Cerâmica da tradição tupi-guarani,                                                                                                                     Implementos para o tratamento da mandioca
                                                                                                                                                       
     6) O universo simbólico do homem pré-histórico nordestino; capítulo que trata da fantástica e abundante arte rupestre (sobre a pedra) no nordeste brasileiro. Os desenhos são impressionantes e Gabriela Martin nos brinda com as divisões em tradições, junto com todos os questionamentos científicos sobre essas mesmas divisões.


 Tradição nordeste. Cenas emblemáticas que sugerem ação cerimonial

       Os desenhos se dividem em grafismos (pinturas) e gravações, estas geralmente ocorrendo em pedras na beira de rios, conhecidas como Itaquatiaras, com destaque para a fantástica Pedra do Ingá, encontrada no meio do riacho do Ingá do Bacamarte, na Paraíba, coberta de petróglifos, com profundidade variando de 6 a 7 milímetros e largura de cerca de 3 cm.
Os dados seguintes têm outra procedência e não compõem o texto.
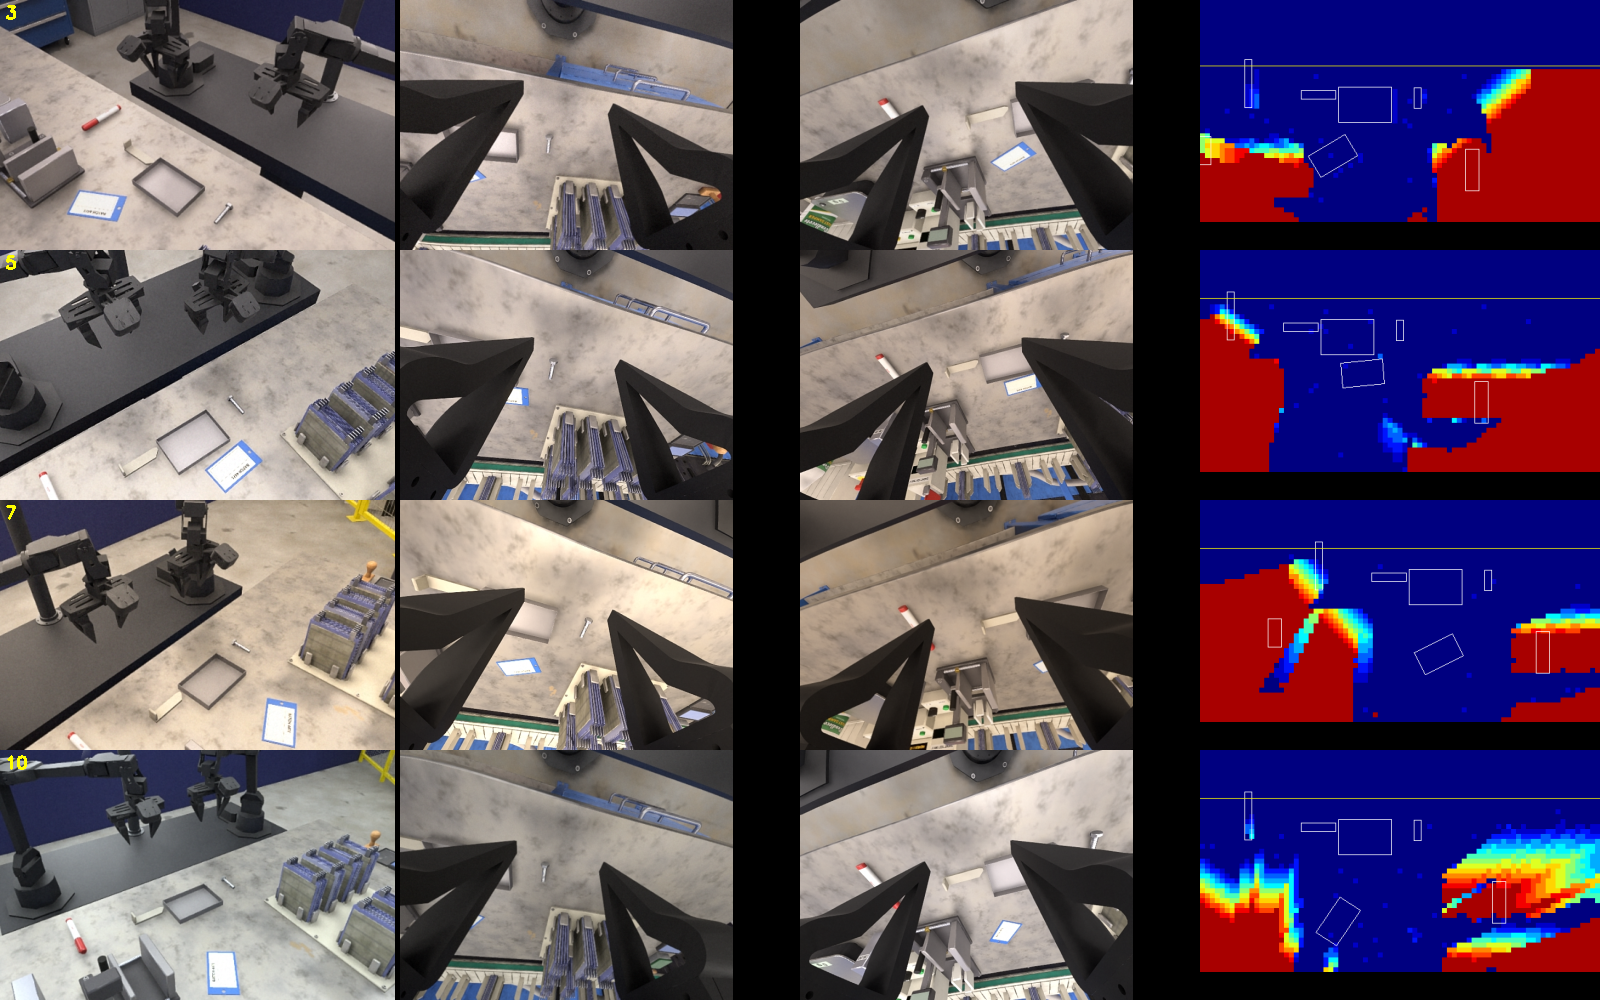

     "...são centenas de lugares em todo o nordeste, com desenhos esquemáticos gravados nas pedras, de difícil filiação a determinado grupo étnico.
     É evidente que a maioria dos petróglifos ou itaquatiaras do nordeste do Brasil, estão relacionados com o culto das águas. Muitas dessas gravuras nos fazem pensar em cultos cosmogônicos, das forças da natureza e do firmamento. Possíveis representações de astros são frequentes, assim como a existência de linhas onduladas que parecem imitar o movimento das águas. É natural que nos sertões nordestinos, de terríveis estiagens, as fontes d'água fossem consideradas lugares sagrados, mas o significado dos petróglifos e o culto ao qual estavam destinados nos são desconhecidos." P. 292/293.

Gravuras da tradição Itaquatiara, Pedra do Ingá, Ingá do Bacamarte, Paraíba.     

   O que impressiona o observador leigo dessas representações, priuncipalmente as pinturas, é a sua capacidade de transmitir movimento e sentimento, apesar das técnicas rudimentares.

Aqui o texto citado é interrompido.